This week’s exploration of the underbelly of young people culture takes us to surreal and terrifying imaginary spaces and invites us to have a heart-to-heart talk with a cartoon dog from a nearly forgotten app. I hope it doesn’t give you the ick.
The Internet’s newest celebrity is Talking Ben the Dog
I asked my kid for something he and his friends find funny, and he pointed me to YouTuber IShowSpeed. Like many YouTubers, he streams long sessions of Fortnite and such, but he’s become known lately for his conversations with a cartoon dog originally featured in a kids app from 2011. Talking Ben the Dog lets you ask questions of a gruff cartoon canine who responds with yeses, noes, and non-committal grunts. It’s like a Magic 8-ball—the kind of thing you’d find amusing for 30 seconds and delete. But IShowSpeed somehow turned the app into half of the funniest comedy duo online.
It’s partly funny because asking a cartoon dog controversial questions like “do you support LGBT rights?” is hilarious in itself, but mostly because the comic chemistry and timing between IShowSpeed and the imaginary dog is somehow perfect, even though only one of them is sentient. Just watch one of these videos to see what I mean. And then watch this one. And then watch the rest of them. The popularity of IShowSpeed’s streams have many people downloading the ancient app: Talking Ben the Dog was recently the top-selling app on Apple’s store, despite being more than a decade old.
What is “The Ick” and how do you get it?
If you’ve noticed people on social meeds mentioning “The Ick,” here’s what’s going on: The ick refers to a sudden feeling of revulsion for a person you’re dating—that moment when you realize that the person you’ve idealized is actually kind of gross, awkward, or even just human. The hashtag over on TikTok features a ton of videos of people explaining how they got the ick. Some people get the ick from noticing a guy has abnormally long fingernails. You might be giving people the ick by awkwardly mounting your bicycle, wearing denim shorts, skinny jeans, or a Spider-man costume. Users are even giving themselves the ick to get over failed relationships, imagining their exes doing horrifically human things so it doesn’t hurt as badly. Maybe the ick is a what happens when the idealized personas we create online world meet our stupid, smelly meat-sack selves, or maybe it’s just an amusing little joke. You decide.
The Northman poster mistake gets memed
Something is going on with the marketing campaign for upcoming movie The Northman.
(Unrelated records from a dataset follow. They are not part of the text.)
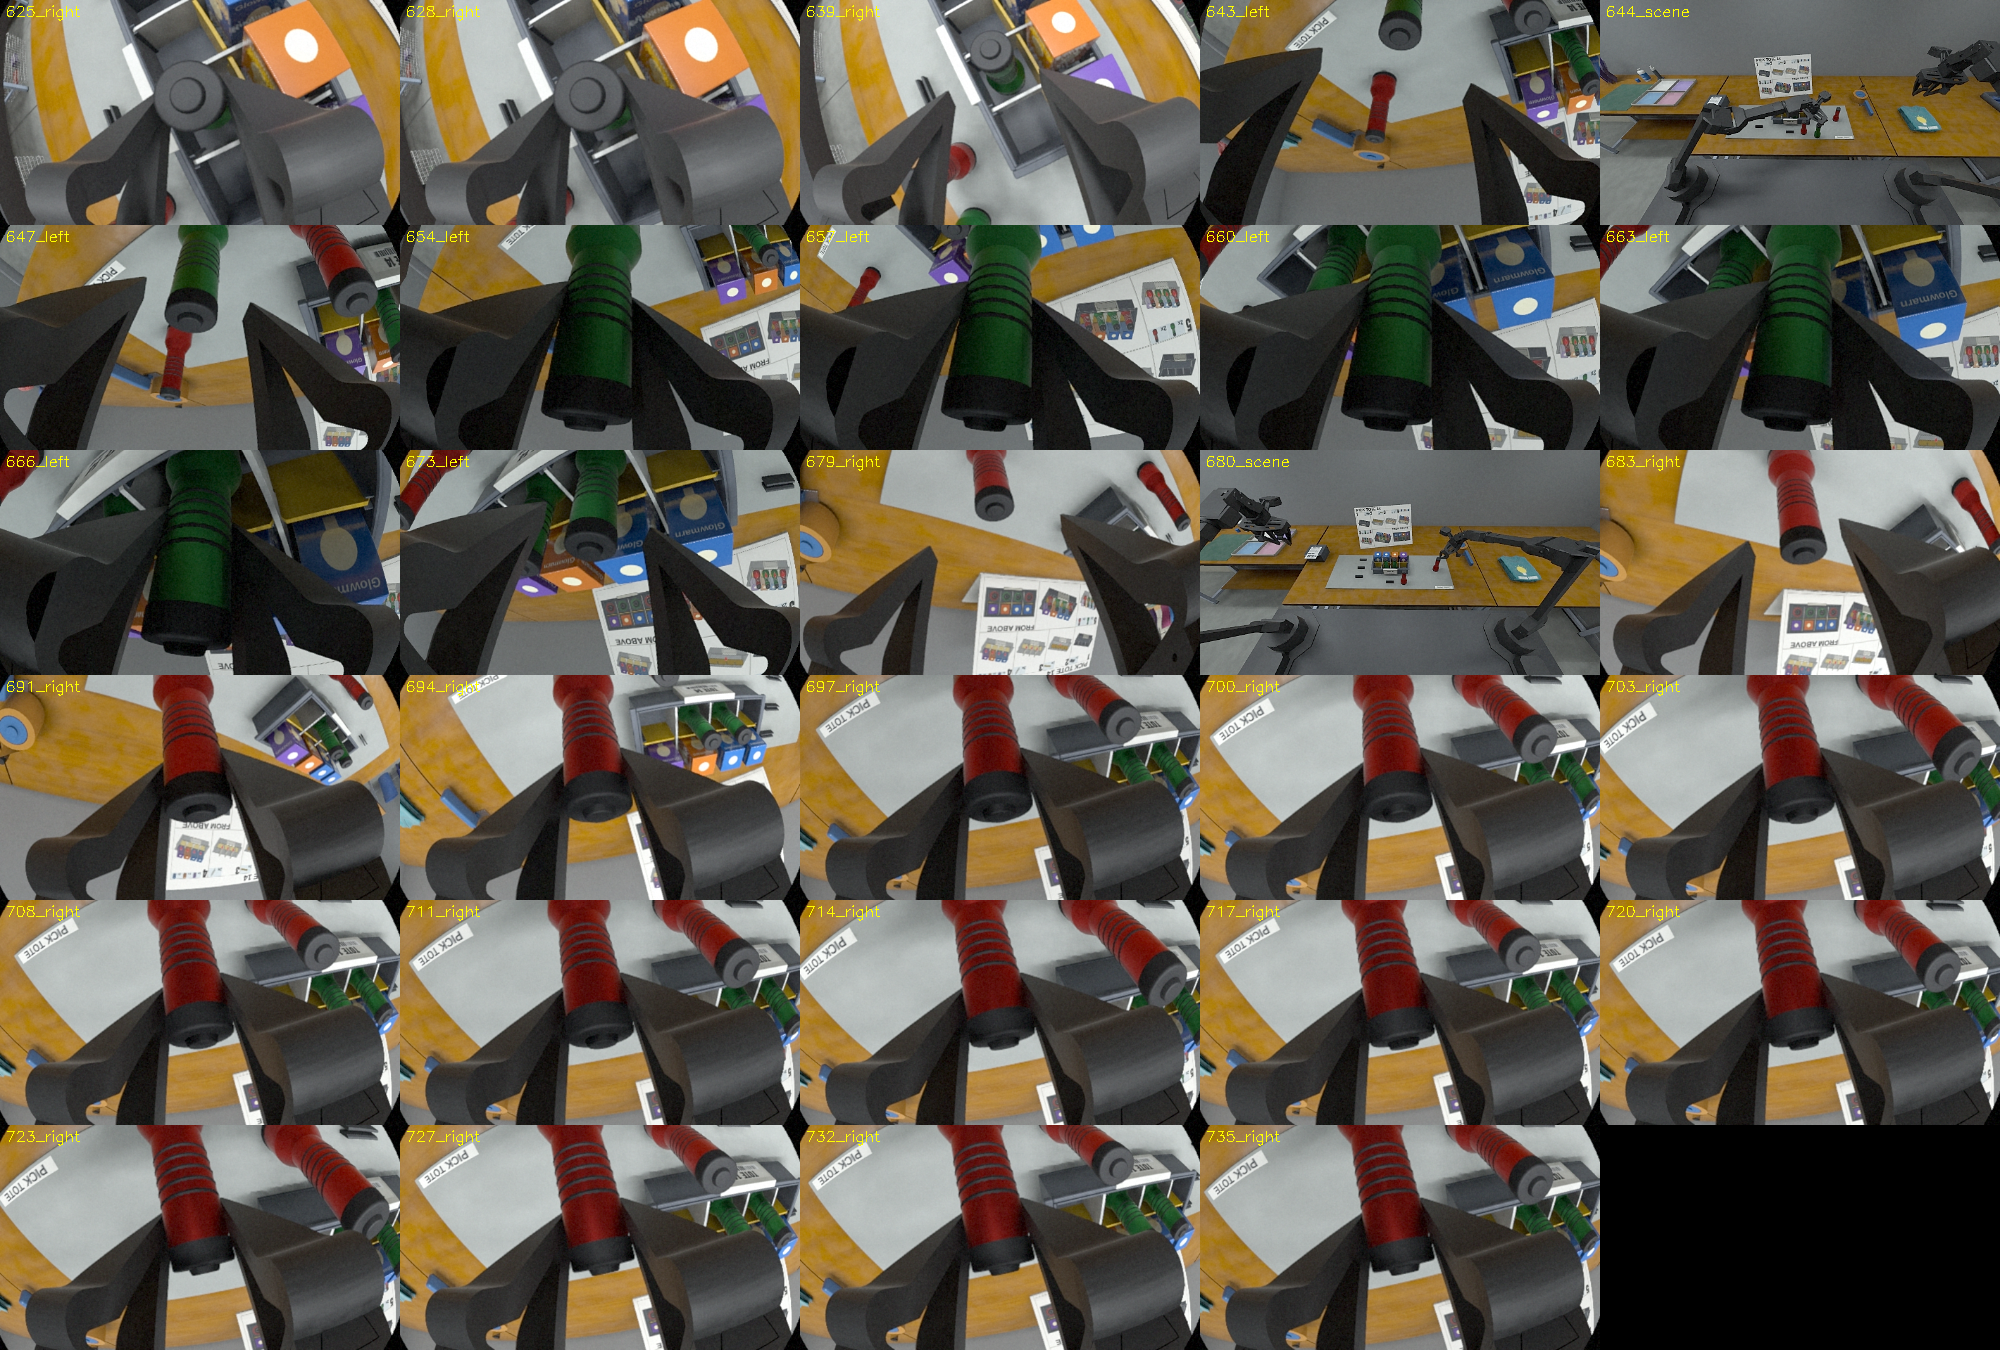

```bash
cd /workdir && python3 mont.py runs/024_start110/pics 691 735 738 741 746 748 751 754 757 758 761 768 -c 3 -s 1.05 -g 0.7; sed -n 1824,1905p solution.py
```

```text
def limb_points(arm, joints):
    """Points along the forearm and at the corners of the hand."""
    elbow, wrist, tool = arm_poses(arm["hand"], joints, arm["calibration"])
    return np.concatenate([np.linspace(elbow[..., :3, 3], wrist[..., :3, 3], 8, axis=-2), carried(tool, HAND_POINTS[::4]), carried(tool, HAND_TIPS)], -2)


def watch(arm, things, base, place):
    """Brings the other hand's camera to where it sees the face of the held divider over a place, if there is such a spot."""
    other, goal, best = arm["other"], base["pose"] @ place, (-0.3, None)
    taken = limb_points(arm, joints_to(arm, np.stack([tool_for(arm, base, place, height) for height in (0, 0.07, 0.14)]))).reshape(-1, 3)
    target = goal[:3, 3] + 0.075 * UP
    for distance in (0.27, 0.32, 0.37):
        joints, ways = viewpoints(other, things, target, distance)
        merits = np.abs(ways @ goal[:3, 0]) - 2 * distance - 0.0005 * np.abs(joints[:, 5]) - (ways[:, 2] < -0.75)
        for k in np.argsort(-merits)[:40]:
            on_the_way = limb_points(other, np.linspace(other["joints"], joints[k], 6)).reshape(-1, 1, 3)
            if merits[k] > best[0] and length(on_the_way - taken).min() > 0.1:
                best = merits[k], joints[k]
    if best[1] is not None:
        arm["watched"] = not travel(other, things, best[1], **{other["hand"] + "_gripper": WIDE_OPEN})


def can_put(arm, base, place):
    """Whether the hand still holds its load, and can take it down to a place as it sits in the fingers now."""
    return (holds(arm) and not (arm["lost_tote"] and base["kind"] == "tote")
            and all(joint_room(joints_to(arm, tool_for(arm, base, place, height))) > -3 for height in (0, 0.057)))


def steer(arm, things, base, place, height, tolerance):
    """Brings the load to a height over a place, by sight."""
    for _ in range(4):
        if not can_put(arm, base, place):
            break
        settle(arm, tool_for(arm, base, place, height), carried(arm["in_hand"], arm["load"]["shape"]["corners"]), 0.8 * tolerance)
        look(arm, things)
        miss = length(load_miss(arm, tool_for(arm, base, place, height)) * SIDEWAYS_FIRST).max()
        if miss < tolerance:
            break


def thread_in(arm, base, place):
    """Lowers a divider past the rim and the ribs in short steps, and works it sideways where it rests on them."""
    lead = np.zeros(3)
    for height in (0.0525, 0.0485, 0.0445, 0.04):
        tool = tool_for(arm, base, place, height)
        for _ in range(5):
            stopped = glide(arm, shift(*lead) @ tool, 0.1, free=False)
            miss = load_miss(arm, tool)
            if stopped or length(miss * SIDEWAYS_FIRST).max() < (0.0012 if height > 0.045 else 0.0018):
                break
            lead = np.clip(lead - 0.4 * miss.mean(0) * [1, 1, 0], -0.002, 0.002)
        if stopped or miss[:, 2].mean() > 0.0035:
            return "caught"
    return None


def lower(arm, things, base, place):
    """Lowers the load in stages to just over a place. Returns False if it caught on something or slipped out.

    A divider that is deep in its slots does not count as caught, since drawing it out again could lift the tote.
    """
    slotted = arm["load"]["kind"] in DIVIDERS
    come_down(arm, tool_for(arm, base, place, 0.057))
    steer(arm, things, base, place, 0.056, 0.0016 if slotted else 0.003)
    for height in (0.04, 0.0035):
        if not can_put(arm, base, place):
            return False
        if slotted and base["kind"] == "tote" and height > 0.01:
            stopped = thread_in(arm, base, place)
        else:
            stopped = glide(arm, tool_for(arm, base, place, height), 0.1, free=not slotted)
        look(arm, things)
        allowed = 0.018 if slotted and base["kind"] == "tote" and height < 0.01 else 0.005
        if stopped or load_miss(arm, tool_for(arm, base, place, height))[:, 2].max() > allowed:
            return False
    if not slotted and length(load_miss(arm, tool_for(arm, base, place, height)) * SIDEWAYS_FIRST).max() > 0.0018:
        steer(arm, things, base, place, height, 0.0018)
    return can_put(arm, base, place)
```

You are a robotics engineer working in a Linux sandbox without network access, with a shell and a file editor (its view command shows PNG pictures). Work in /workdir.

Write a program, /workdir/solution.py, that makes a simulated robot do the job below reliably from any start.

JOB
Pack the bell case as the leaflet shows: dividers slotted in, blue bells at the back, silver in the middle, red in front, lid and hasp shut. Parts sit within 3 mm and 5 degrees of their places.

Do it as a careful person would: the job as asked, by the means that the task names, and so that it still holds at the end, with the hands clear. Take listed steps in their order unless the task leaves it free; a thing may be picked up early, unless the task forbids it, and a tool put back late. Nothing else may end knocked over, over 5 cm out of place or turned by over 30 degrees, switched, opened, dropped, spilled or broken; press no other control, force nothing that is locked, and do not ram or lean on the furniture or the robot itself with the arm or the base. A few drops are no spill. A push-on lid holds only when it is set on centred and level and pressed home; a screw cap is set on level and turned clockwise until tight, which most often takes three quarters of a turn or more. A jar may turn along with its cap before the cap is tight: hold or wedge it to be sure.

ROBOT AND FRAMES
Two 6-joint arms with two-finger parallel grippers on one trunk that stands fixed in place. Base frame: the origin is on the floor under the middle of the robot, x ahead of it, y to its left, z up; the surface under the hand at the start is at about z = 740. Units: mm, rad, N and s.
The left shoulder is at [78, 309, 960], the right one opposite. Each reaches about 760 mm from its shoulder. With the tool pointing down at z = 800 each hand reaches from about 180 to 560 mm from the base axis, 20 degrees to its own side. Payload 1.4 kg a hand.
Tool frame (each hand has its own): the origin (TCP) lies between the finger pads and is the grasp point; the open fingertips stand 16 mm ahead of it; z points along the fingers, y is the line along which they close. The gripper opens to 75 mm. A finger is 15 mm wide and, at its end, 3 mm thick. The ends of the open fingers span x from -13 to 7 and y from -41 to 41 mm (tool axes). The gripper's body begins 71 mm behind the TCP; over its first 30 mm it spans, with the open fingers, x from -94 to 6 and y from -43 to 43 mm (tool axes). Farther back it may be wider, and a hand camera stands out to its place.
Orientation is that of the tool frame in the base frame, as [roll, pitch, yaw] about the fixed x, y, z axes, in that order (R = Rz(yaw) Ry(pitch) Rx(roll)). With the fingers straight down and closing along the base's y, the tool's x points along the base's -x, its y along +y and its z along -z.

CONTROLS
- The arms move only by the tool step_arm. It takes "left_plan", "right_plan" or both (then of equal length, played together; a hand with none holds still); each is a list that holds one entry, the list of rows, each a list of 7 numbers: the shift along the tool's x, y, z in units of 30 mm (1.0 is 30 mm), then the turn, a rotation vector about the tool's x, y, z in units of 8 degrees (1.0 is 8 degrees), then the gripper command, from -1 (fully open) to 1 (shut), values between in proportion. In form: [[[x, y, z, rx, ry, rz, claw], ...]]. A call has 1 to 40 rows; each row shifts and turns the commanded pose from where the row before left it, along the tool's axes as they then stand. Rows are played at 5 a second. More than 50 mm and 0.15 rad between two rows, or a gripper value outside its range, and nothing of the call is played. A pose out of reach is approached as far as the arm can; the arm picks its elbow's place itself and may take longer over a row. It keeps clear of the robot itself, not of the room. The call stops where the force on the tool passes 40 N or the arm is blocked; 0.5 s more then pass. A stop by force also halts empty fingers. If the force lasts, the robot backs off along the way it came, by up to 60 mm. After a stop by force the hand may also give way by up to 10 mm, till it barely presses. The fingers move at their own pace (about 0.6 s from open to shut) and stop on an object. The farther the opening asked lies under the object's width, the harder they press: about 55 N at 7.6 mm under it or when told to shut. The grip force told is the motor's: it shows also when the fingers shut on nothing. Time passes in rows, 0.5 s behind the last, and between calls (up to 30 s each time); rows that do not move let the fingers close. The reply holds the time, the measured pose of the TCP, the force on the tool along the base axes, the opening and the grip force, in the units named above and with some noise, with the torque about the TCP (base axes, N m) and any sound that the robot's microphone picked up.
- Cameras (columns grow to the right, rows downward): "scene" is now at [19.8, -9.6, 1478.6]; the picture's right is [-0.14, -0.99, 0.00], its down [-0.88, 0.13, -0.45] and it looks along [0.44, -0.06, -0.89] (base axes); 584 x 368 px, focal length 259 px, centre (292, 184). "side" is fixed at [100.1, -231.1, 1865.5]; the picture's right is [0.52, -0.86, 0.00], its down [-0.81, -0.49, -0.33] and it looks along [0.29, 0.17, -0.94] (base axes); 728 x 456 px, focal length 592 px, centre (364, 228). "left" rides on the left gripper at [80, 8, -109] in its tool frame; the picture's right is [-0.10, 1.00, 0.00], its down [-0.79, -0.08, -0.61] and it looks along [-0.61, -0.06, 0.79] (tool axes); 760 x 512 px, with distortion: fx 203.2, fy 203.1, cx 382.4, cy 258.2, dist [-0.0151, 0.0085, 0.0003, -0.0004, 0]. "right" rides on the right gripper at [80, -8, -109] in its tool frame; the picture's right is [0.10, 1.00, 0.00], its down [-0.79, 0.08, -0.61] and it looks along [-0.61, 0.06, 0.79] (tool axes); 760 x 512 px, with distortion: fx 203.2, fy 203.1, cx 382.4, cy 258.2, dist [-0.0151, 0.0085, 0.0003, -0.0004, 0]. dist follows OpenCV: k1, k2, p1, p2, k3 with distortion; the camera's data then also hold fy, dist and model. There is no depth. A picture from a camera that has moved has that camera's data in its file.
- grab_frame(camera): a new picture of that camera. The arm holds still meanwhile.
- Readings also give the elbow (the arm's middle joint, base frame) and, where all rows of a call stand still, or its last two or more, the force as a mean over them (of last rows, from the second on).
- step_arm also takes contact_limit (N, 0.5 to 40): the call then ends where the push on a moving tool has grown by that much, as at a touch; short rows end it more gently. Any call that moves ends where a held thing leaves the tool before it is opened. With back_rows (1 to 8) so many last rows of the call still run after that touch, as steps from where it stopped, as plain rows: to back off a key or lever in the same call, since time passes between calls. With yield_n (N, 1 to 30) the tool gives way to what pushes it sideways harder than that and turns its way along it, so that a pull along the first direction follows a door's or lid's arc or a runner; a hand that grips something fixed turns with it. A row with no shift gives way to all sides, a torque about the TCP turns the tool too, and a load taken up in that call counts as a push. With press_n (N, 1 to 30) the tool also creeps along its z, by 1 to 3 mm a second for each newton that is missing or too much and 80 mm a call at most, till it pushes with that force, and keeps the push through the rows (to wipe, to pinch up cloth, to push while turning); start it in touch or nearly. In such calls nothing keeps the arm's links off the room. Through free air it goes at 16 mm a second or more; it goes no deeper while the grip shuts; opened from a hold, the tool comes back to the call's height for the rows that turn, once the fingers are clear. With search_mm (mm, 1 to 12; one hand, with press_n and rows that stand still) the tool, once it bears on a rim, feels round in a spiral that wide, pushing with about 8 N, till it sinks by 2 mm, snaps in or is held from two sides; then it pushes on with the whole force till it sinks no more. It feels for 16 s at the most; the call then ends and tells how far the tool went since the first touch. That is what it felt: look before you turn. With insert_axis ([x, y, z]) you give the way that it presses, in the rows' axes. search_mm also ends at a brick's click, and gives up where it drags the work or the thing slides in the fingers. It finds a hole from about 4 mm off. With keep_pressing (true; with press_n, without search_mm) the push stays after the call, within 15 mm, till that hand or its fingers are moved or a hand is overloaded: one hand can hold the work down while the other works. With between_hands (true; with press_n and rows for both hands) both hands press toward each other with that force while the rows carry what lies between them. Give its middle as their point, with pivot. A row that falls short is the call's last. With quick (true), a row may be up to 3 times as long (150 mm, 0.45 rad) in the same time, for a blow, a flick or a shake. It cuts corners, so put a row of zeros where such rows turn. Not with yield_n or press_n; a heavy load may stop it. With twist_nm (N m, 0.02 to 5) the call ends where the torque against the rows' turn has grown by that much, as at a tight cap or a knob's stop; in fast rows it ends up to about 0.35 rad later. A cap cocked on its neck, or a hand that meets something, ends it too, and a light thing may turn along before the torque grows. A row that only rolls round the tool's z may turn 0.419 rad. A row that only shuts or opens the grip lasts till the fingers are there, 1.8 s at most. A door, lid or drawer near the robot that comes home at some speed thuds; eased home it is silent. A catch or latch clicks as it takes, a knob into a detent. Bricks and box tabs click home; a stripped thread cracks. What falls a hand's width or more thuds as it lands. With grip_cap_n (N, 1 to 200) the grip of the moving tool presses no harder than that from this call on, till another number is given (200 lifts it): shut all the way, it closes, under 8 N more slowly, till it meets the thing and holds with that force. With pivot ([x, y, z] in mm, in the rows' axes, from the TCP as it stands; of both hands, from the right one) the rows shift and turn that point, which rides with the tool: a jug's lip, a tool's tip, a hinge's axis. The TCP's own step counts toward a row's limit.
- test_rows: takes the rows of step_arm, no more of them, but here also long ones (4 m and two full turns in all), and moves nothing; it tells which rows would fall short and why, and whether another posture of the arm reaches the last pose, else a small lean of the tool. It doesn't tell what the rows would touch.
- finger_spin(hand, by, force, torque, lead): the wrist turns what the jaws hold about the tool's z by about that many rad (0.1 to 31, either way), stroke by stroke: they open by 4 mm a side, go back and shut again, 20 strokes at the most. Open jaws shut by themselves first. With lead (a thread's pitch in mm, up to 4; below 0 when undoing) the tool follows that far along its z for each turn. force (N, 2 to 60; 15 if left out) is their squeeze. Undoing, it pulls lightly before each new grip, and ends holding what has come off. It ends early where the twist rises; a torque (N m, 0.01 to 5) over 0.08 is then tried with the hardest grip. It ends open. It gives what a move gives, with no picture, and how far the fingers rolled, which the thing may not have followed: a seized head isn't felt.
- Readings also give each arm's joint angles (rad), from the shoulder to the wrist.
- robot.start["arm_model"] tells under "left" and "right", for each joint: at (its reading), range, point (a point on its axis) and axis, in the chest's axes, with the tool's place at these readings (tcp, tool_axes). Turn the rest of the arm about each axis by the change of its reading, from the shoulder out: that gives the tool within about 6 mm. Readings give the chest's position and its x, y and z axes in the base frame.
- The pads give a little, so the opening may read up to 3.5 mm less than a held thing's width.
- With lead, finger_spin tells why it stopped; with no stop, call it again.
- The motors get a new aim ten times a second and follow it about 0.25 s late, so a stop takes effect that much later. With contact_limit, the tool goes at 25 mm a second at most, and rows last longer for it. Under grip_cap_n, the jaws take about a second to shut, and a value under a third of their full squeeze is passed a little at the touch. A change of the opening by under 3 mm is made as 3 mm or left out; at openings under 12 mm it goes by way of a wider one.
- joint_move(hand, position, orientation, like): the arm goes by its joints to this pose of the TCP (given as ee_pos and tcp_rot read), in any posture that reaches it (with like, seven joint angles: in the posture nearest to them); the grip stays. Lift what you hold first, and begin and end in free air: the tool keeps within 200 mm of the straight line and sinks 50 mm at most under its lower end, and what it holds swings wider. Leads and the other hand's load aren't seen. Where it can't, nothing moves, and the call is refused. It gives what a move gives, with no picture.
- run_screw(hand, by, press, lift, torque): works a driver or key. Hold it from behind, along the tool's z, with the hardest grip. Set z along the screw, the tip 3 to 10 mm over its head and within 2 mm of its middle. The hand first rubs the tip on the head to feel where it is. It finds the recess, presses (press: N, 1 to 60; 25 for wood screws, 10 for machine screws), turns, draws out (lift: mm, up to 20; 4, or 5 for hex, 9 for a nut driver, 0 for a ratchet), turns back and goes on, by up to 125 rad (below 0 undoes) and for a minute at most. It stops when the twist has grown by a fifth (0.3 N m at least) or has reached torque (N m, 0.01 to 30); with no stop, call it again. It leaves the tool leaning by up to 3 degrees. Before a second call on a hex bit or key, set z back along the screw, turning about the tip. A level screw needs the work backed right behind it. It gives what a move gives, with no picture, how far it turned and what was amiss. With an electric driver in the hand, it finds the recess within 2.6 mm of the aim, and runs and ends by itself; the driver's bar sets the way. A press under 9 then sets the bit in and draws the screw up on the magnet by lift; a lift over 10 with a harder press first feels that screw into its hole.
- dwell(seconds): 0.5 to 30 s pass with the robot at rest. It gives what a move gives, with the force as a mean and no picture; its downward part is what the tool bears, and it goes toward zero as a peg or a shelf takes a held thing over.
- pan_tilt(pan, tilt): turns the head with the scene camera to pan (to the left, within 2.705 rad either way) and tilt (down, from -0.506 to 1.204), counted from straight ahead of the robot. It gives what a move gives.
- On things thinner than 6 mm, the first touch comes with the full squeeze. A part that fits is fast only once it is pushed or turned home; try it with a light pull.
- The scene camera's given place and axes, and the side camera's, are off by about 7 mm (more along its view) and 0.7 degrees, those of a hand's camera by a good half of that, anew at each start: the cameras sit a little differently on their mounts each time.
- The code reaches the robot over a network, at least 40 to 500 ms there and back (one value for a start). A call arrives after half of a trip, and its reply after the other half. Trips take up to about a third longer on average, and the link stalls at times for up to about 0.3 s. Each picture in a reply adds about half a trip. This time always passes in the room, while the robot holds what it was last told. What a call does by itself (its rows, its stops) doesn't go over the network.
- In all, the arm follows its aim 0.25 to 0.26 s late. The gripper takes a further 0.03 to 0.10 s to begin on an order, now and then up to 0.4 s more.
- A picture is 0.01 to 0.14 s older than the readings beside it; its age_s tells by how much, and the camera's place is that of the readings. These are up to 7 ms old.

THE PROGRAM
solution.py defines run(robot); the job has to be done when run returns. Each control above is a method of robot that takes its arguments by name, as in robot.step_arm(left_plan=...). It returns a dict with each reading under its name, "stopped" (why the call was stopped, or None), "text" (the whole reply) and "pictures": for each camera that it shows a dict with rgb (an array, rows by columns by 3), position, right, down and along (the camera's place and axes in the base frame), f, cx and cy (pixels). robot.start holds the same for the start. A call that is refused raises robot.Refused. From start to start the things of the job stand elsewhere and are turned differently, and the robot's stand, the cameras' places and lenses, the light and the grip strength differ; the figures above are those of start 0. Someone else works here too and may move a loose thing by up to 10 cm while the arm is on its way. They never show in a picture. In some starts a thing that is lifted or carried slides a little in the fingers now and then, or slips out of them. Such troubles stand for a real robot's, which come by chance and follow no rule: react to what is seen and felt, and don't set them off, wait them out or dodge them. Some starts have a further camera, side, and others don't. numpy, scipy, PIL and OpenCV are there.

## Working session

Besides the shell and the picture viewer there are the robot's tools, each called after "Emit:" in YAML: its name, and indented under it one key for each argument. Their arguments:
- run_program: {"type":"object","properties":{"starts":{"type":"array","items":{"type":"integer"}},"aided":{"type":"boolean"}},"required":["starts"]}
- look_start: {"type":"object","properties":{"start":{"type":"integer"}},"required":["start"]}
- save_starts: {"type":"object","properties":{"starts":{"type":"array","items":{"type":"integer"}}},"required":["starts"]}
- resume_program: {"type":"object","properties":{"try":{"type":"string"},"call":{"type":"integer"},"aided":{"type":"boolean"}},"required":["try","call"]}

The posters on subways in New York City tell you everything you need to know about the film: It was made by Robert Eggers (The Witch and The Lighthouse), it stars Nicole Kidman, Willem Dafoe, and freakin’ Bjork, it’s about Vikings. The only thing missing from the poster is the title of the movie. Someone is really dumb, and forgot to put the title on the poster, or really smart and is hoping to gain some online meme-magic with an obvious omission. I think it’s the latter, because people online are noticing and sharing. Some are calling out the person who forgot to include the title, or pointing out that it looks like a mobile game ad, but the best memes are the ones that add another movie’s title.
Viral video of the week: Were “The Backrooms” discovered on Google Earth?
To fully understand this week’s viral video, you first have to burrow into one of the internet’s strangest rabbit holes. TikTok user yeetme084 posted this video of a discovery they supposedly made on Google Maps. Over de-tuned music, with the caption, “nah wtf they hiding in Japan?” the video zooms in on a strange circular building, then switches to Streetview to reveal its interior—a bland but vast collection of cubicles, and a pit that goes down to...somewhere. Over 20 million people have viewed it so far, and judging from the comments and discussions, many think this TikToker had found the legendary “Backrooms.”
“The Backrooms” is an internet urban legend—a dreamlike, endless maze of empty, randomly generated, office rooms you can supposedly enter only by “no-clipping” through reality. The idea of this and other “liminal spaces” has captured the imagination of people across the internet who are drawn to the locations that are disquieting for reasons that can’t quite be explained. They make games, short films, and post uncanny photos of places that evoke inexplicable dread.
Internet detectives zeroed in on the coordinates on yeetme084’s video and found they point to Nara Dreamland, a Japanese amusement park that has been closed and left to decay since 2006. A popular spot for urban explorers of abandoned places, Nara Dreamland is the perfect location for a space between the real world and whatever there is that we can’t see. Soon videos of other backroom locations all over the world were discovered on Google maps and Streetview.
It’s such a good, creepy story that I almost hate to spoil it, but the videos are of this world. That is to say, they’re fakes, part of an alternative reality game too tedious to care about. This YouTuber explains the whole thing, if you’re one of those “reality” kind of people.